Slowly I've learned that all the good food in Denmark is considered a dessert and you can only eat it after dinner. Pancakes, æbleskiver, applesauce, pastries (like the ones Americans call "danishes"), and anything with fruit in it (other than yogurt, but only if the yogurt comes with the fruit already in it, if you add fruit, you may be making a dessert). I often see Danes eating oranges as a dessert and to me, that's just balmy. But then I've seen Danes eat potato chips (crisps to the Brits) as a side dish at dinner, along side a fine piece of roasted pork loin. Yes, potato chips/crisps counted as the "vegetable" - not that all Danes see the point of having a vegetable with a meal. Sometimes it's like the bloody Atkins diet around here.

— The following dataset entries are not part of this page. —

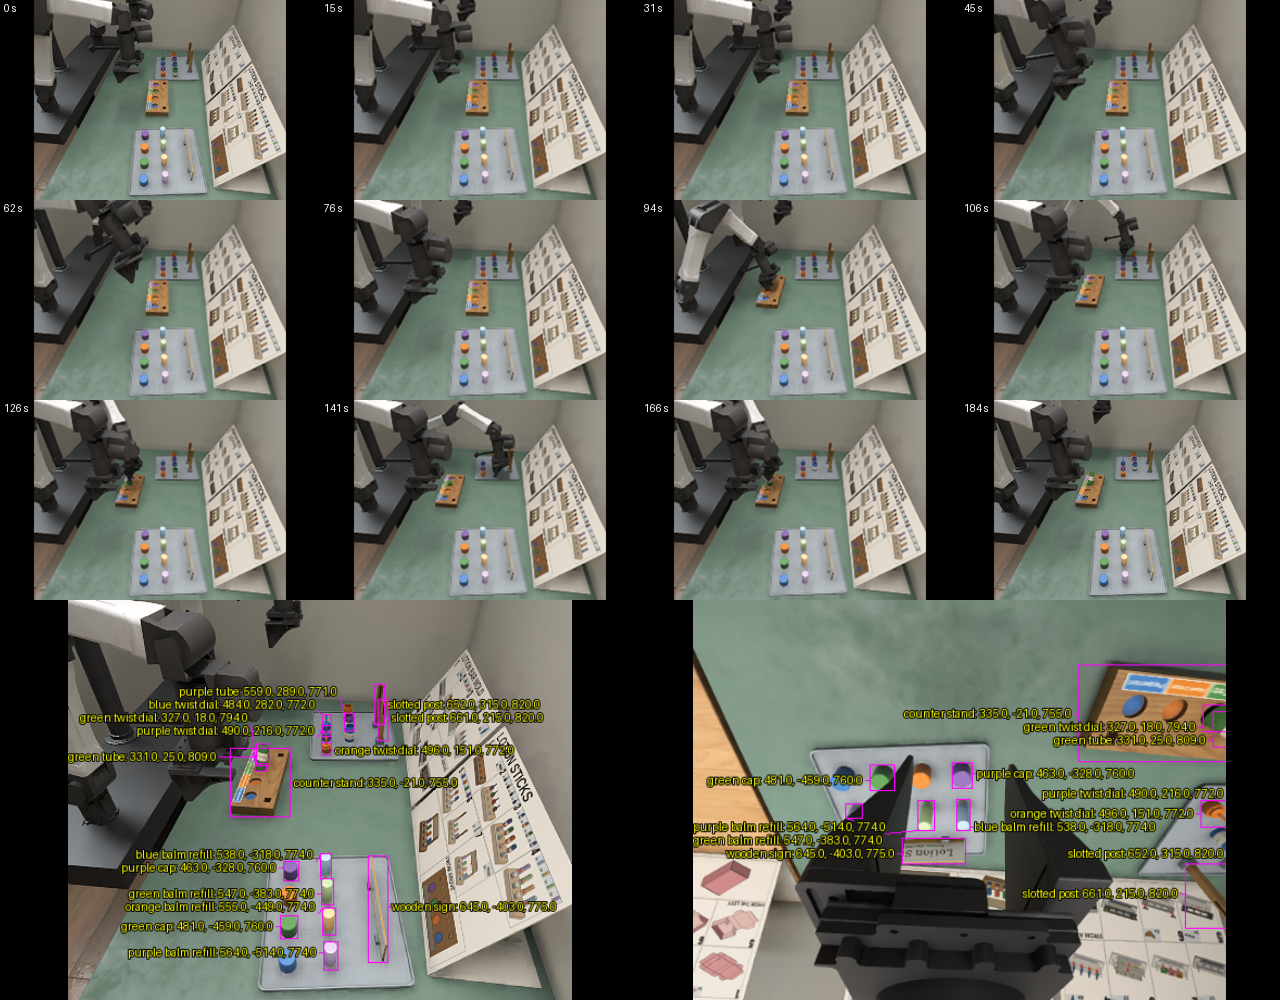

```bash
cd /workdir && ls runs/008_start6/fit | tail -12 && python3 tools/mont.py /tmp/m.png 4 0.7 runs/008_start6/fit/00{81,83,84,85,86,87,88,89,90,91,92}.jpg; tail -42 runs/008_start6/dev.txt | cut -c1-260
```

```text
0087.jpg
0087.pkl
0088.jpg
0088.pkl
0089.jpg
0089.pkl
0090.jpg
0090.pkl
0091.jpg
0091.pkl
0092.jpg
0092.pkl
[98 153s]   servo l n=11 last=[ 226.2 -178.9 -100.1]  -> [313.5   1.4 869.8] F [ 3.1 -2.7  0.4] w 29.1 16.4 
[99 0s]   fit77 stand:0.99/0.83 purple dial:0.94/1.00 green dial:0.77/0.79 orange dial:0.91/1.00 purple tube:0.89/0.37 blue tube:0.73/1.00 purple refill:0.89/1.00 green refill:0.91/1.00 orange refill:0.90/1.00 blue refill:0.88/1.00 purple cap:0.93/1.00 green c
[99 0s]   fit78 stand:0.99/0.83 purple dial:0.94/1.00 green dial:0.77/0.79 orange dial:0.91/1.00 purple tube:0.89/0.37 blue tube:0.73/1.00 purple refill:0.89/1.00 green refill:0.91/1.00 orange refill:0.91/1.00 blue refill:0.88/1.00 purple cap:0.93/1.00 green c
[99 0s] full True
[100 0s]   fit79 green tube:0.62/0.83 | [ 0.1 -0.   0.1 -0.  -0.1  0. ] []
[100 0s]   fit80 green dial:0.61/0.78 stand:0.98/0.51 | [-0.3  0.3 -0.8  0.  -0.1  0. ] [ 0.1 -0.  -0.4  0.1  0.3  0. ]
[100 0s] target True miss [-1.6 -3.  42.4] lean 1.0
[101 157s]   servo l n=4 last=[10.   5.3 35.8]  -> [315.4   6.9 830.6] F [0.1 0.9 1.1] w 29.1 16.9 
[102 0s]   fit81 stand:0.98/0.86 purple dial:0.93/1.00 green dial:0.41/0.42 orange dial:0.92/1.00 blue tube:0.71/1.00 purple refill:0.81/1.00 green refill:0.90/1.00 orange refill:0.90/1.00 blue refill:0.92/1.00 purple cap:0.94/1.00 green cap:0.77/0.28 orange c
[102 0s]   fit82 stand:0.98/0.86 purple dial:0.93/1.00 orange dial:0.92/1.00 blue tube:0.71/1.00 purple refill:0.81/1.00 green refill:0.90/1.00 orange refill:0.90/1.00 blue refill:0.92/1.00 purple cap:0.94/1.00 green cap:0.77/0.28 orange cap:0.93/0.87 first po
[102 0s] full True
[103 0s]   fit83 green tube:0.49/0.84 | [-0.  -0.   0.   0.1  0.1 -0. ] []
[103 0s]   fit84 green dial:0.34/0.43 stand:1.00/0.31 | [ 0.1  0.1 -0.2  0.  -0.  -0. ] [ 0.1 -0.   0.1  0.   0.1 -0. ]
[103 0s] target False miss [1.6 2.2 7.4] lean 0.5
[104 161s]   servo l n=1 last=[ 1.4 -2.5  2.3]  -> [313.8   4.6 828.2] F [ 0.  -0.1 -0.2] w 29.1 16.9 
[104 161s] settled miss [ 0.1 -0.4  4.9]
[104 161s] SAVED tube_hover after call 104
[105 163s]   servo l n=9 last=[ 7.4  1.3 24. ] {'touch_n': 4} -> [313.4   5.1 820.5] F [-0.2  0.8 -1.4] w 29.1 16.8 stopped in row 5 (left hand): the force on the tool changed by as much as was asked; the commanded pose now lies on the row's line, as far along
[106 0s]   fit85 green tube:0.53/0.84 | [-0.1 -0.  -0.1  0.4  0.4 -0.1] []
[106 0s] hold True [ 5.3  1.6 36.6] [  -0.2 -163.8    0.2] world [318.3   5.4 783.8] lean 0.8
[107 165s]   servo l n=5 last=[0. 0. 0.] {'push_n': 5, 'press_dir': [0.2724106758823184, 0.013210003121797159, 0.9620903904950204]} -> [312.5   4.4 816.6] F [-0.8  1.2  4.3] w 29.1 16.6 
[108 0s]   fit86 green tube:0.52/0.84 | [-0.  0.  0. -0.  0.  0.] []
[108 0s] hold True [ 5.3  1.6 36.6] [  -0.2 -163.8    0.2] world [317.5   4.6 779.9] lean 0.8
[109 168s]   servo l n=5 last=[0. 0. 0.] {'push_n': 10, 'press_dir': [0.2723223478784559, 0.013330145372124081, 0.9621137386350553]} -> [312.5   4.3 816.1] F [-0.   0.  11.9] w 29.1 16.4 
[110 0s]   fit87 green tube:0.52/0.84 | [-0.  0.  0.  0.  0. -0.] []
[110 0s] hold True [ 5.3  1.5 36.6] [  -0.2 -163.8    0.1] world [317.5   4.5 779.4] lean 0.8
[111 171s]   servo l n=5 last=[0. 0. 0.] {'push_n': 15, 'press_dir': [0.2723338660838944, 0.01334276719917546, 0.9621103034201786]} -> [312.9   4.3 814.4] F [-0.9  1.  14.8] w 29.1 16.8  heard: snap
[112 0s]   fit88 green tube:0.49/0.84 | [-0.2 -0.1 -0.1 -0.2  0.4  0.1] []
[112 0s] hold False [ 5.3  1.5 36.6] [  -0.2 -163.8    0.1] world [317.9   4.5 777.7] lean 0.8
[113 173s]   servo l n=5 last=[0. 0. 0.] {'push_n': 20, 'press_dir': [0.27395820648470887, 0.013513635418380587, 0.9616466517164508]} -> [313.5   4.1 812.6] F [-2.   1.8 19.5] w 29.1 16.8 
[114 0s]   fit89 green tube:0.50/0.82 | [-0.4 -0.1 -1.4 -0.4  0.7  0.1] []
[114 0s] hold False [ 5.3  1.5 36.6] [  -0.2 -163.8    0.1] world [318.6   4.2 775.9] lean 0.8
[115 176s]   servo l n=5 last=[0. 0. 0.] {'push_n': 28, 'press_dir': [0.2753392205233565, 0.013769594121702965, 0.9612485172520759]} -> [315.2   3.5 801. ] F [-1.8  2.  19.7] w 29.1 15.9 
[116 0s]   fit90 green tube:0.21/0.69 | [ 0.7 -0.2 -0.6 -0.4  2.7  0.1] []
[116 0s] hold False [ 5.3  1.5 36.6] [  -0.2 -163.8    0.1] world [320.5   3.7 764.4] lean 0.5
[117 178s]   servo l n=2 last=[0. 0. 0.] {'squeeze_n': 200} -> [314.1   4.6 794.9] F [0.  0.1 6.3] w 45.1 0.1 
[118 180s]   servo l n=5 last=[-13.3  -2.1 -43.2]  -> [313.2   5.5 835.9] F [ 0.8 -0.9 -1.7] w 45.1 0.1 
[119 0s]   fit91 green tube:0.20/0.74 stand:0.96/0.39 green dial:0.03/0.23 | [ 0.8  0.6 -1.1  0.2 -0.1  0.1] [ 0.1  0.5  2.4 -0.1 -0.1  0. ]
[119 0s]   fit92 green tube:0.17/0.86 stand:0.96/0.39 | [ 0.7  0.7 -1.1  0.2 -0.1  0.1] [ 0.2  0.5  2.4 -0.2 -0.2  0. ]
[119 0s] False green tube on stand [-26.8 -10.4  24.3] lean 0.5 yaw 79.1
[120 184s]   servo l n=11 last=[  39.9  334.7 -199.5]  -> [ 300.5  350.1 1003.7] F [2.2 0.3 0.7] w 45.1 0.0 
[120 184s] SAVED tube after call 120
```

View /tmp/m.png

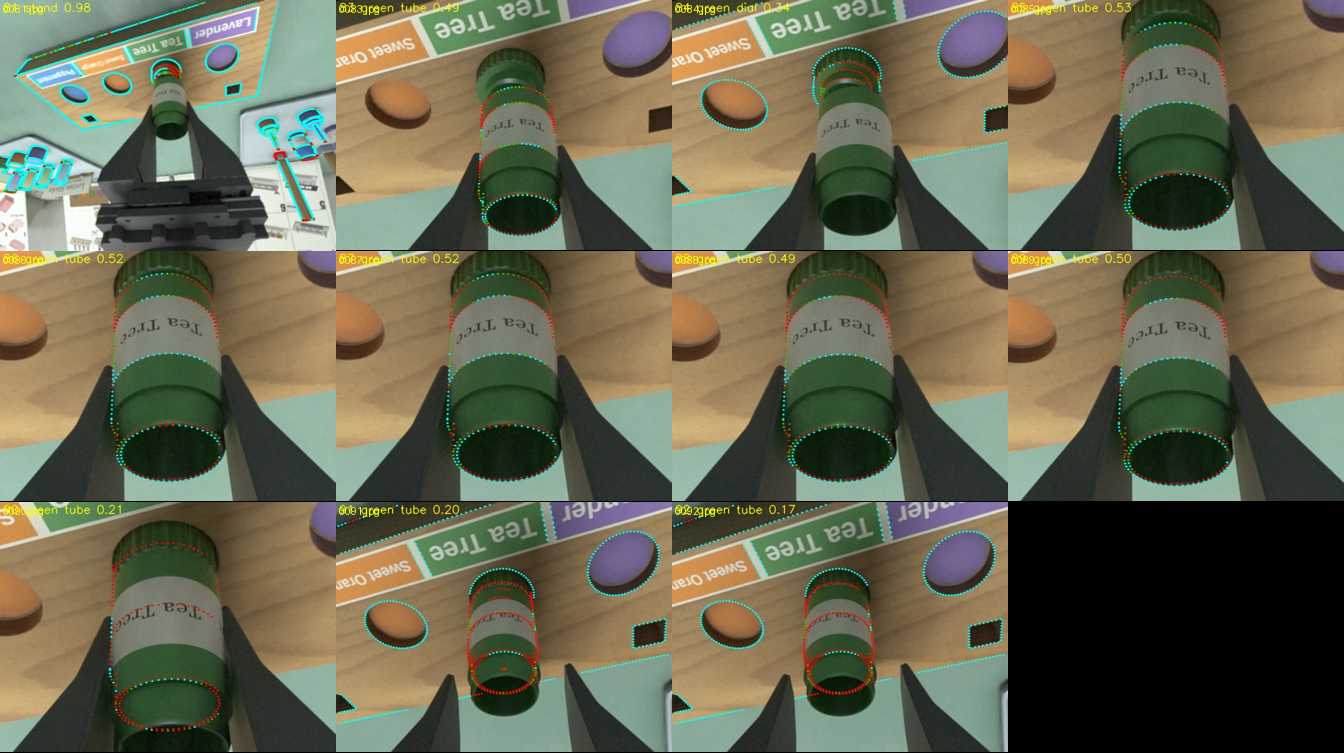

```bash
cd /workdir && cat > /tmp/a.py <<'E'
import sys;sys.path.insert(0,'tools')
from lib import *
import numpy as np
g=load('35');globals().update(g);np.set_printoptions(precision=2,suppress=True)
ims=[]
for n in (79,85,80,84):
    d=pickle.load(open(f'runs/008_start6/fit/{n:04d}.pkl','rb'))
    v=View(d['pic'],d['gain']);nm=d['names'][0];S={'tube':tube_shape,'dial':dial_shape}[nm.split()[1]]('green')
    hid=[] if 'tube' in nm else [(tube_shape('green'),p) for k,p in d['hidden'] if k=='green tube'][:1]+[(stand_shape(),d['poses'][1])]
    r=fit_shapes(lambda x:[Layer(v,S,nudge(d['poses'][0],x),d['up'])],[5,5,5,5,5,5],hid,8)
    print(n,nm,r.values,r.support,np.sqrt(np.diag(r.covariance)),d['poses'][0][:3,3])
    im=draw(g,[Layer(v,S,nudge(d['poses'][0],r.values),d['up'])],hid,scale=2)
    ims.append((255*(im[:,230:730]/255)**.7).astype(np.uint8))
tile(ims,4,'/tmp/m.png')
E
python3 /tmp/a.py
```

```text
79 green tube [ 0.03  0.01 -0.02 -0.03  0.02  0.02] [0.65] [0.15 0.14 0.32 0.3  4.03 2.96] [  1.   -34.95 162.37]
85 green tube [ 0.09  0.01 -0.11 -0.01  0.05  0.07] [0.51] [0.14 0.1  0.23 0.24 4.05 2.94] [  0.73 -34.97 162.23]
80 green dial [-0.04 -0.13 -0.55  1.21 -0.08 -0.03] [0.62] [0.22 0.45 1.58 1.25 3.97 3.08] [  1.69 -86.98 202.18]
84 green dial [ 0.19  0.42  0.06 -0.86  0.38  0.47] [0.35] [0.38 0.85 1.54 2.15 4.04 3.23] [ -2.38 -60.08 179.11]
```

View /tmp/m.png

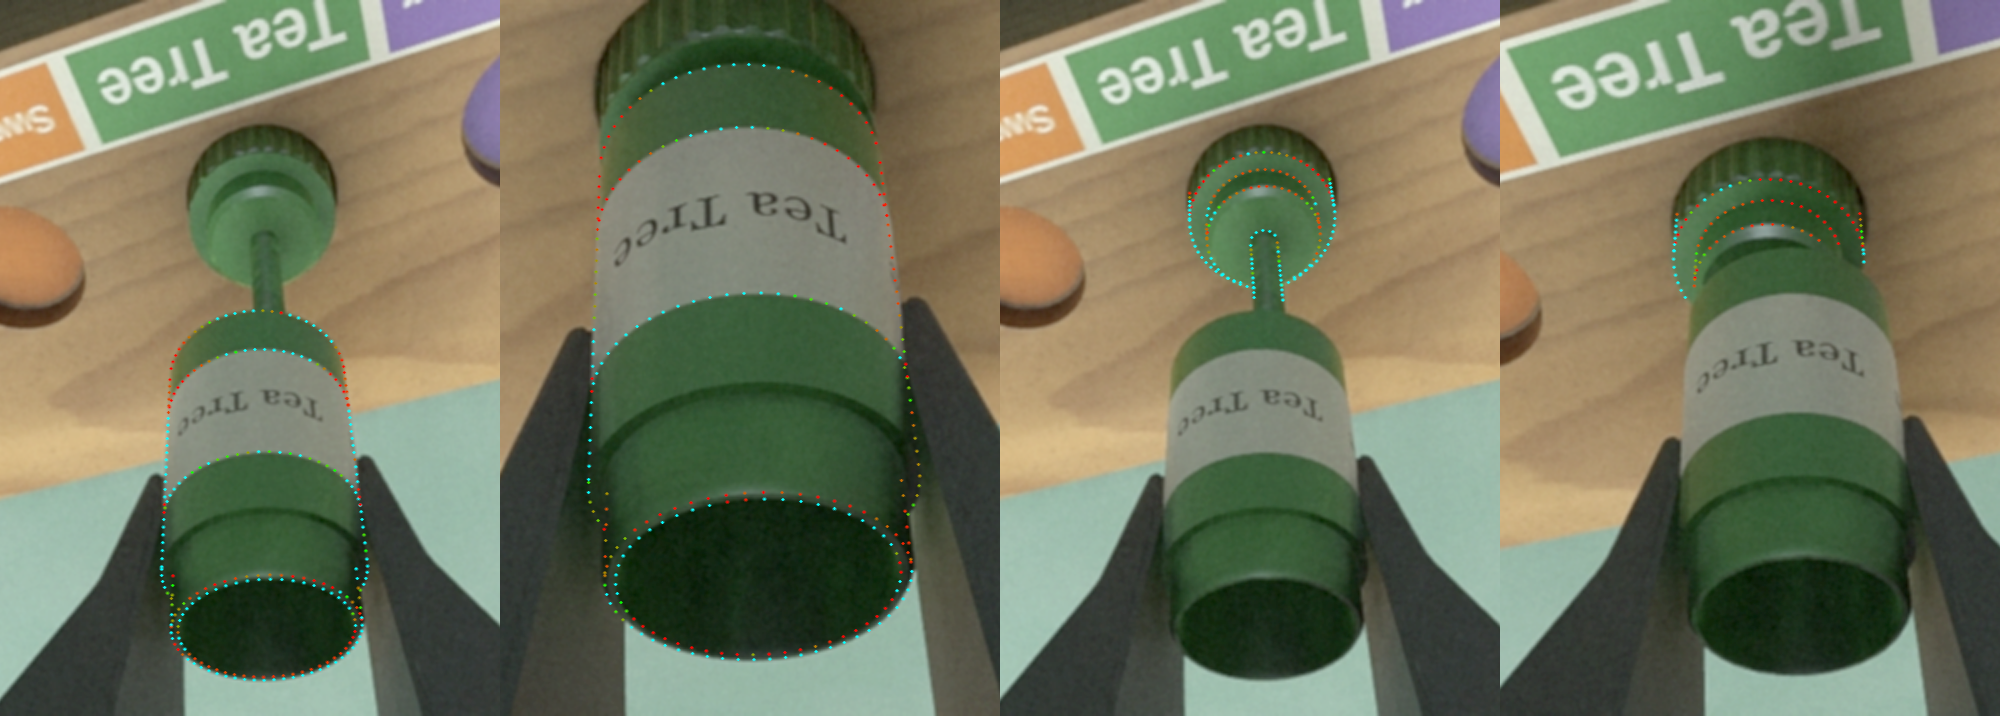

So I've learned not to question the ways of the natives (the answer is always "but that's how we do it in Denmark" so really, why bother asking any more) which makes figuring out the driving laws sometimes a bit more complicated. Especially when you hear either "garble garble garble garble" or you know, the wrong damn word that just happens to sound EXACTLY the same as another word.
At any rate, I'm going to make sure that I have my headlights on at all times, just in case of trains or fog (and the numbers two and twelve which ALSO happen to sound the same as "train") AND I'm going to start carrying spare teddy bears because YOU CAN'T BE TOO CAREFUL in residential areas.